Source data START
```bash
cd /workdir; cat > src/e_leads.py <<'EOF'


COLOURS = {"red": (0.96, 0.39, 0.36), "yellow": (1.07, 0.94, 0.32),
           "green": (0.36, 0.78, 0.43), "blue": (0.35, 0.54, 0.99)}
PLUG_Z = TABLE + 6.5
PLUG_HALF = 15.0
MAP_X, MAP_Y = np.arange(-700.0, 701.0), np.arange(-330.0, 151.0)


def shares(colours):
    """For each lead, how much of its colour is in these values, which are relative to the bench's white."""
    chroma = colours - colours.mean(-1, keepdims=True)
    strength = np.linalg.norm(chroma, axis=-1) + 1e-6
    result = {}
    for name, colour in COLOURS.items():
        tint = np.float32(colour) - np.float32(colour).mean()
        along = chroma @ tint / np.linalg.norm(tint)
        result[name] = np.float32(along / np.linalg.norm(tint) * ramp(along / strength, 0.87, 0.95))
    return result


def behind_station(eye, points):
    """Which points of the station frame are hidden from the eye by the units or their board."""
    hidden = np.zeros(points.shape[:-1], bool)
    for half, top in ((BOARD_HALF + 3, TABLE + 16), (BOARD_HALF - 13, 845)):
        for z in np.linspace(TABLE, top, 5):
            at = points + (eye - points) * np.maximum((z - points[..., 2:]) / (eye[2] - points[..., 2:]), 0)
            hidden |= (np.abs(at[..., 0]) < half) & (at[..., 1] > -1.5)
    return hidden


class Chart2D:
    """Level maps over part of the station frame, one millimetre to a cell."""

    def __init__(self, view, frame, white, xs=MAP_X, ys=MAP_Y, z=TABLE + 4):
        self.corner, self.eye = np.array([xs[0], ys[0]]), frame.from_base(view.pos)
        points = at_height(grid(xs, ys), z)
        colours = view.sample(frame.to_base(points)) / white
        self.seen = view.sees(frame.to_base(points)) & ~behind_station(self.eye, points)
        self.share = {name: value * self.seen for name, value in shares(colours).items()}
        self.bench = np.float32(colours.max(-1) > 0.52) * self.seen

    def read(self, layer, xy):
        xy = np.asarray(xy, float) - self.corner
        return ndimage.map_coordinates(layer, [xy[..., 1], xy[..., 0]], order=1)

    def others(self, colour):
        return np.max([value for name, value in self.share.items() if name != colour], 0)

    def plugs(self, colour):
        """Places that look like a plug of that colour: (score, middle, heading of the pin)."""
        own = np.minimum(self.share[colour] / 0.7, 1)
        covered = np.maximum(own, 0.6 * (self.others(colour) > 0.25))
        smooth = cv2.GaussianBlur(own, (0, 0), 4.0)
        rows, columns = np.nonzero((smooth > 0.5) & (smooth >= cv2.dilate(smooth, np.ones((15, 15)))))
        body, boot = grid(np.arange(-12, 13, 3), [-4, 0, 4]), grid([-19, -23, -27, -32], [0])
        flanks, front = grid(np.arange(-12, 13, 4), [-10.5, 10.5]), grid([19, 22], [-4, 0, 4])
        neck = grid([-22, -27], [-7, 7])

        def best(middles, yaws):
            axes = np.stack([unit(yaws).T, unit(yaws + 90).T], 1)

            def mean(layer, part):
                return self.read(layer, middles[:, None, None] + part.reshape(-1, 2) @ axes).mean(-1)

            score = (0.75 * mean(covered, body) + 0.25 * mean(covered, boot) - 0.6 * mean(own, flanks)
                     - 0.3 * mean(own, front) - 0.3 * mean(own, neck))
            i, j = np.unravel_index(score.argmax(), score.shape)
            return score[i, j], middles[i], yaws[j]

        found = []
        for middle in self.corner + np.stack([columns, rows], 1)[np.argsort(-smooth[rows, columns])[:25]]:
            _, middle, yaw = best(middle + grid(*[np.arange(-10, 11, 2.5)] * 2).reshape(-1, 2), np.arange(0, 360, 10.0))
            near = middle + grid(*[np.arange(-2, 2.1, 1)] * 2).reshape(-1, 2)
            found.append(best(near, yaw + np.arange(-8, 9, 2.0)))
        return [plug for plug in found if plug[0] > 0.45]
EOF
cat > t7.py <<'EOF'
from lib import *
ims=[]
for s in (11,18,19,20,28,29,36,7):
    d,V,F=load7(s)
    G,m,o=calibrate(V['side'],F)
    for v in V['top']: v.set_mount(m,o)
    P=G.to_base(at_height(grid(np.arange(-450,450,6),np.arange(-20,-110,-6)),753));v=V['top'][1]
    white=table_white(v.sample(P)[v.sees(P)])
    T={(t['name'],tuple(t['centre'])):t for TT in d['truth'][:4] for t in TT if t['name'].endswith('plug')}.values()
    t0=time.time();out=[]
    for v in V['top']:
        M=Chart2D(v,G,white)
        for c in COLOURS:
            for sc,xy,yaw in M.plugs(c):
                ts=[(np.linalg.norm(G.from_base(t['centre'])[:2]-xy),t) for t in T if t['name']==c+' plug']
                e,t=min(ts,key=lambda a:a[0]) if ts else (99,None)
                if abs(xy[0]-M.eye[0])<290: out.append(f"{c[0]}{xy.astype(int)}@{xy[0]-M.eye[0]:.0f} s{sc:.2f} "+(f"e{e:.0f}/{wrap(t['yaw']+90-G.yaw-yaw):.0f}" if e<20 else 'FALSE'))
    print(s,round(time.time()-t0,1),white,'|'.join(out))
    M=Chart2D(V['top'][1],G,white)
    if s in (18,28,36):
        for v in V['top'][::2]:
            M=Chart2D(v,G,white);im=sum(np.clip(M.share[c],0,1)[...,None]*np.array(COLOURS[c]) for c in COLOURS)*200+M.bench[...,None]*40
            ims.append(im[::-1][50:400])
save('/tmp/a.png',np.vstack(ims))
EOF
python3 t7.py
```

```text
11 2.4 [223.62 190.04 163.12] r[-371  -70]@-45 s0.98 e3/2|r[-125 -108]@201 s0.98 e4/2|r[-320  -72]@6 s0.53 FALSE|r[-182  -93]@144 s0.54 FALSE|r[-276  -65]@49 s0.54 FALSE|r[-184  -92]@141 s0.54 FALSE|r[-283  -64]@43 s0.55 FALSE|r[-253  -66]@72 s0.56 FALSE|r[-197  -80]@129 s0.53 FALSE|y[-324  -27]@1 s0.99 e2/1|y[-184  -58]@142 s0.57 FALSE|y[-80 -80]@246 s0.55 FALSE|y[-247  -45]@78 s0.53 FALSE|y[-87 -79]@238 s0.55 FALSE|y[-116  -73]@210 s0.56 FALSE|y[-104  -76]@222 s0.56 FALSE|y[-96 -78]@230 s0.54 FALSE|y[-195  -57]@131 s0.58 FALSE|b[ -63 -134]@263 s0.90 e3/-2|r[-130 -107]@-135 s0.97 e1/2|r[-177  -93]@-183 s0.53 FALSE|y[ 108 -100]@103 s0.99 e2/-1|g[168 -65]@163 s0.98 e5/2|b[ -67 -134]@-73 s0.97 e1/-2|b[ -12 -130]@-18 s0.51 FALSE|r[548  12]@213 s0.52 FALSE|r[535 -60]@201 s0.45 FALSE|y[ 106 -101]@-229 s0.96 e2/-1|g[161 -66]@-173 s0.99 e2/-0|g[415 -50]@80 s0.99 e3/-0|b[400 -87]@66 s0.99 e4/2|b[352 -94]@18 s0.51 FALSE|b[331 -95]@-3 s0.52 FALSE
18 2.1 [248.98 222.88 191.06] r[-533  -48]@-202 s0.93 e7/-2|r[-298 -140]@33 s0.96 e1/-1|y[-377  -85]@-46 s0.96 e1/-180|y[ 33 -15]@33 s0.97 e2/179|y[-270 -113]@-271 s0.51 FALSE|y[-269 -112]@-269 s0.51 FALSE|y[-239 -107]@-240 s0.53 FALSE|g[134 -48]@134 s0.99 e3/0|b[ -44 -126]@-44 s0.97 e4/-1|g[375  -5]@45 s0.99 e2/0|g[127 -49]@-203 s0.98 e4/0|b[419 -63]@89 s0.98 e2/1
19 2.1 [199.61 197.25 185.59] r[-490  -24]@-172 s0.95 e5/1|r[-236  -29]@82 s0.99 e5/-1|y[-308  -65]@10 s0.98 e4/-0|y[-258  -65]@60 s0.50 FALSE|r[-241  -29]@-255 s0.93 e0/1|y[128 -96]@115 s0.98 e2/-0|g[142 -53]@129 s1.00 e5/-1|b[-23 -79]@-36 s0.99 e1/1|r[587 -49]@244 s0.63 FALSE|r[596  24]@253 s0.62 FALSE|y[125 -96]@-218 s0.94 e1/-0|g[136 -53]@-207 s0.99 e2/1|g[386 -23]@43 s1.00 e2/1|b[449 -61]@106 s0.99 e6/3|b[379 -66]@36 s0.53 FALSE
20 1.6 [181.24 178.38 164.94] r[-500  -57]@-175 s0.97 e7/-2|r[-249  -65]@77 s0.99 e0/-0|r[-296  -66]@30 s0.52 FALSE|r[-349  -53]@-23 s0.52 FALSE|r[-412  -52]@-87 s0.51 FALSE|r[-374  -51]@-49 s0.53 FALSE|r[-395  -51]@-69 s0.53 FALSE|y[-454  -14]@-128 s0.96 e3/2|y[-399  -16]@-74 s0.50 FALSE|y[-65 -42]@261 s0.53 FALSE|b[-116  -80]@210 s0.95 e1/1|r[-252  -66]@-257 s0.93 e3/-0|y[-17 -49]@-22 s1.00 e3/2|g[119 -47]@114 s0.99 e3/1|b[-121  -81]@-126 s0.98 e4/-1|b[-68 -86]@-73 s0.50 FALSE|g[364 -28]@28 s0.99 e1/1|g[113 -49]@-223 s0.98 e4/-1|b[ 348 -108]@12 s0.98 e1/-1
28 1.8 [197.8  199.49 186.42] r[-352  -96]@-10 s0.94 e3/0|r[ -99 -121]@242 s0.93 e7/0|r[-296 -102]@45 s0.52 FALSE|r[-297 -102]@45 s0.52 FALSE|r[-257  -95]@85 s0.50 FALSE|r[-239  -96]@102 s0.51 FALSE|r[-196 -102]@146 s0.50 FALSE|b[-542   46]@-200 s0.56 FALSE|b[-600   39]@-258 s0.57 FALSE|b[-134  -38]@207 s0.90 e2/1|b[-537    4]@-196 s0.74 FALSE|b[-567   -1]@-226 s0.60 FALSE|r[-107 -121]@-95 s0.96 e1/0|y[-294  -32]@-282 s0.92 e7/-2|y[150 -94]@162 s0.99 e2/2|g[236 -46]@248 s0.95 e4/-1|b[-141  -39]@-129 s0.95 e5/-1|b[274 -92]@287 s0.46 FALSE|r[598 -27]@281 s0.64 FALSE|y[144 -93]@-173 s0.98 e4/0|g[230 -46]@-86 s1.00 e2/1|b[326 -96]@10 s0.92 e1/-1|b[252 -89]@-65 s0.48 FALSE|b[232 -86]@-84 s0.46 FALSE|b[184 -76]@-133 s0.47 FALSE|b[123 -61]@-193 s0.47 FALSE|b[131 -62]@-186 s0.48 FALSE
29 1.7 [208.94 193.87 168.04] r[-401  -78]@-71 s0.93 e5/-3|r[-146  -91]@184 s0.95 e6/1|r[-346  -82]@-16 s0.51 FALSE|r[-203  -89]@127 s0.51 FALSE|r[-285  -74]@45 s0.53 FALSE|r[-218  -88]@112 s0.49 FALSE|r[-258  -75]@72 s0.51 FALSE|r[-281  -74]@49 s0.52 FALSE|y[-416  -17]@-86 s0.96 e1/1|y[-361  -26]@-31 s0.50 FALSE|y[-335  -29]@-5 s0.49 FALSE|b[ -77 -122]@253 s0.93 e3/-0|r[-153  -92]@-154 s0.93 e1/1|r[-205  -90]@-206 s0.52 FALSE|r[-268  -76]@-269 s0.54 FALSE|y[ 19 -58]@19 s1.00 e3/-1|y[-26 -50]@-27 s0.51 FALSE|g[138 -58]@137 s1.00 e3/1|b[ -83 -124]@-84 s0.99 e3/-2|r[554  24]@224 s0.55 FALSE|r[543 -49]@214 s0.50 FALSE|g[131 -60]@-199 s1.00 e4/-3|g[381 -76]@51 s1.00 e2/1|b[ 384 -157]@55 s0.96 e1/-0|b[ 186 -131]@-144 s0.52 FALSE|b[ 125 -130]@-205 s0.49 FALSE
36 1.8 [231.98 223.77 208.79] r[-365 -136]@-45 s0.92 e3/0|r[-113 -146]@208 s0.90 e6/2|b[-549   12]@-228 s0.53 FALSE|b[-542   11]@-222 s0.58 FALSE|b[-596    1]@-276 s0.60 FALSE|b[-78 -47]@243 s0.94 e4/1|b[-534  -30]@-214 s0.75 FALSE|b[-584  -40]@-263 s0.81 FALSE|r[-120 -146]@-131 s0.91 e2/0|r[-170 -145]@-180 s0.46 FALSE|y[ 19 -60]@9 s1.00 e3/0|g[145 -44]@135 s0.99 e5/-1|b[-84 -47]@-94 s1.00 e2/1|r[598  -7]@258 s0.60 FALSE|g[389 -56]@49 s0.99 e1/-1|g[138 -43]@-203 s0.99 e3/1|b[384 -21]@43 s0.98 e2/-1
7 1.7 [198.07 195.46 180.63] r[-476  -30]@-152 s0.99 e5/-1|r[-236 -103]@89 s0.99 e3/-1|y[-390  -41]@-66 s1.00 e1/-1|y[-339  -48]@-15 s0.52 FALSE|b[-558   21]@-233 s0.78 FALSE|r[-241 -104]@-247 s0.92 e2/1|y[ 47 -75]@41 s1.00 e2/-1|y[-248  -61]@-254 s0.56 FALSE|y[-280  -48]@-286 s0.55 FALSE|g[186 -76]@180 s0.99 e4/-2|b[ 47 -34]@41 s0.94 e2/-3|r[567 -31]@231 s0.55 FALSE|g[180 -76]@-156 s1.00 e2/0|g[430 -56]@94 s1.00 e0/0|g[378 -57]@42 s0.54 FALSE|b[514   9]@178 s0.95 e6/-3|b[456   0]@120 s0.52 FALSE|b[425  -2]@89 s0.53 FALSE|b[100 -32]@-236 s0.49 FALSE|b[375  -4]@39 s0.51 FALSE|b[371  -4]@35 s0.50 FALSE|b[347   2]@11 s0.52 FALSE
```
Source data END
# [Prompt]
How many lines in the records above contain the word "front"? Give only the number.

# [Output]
2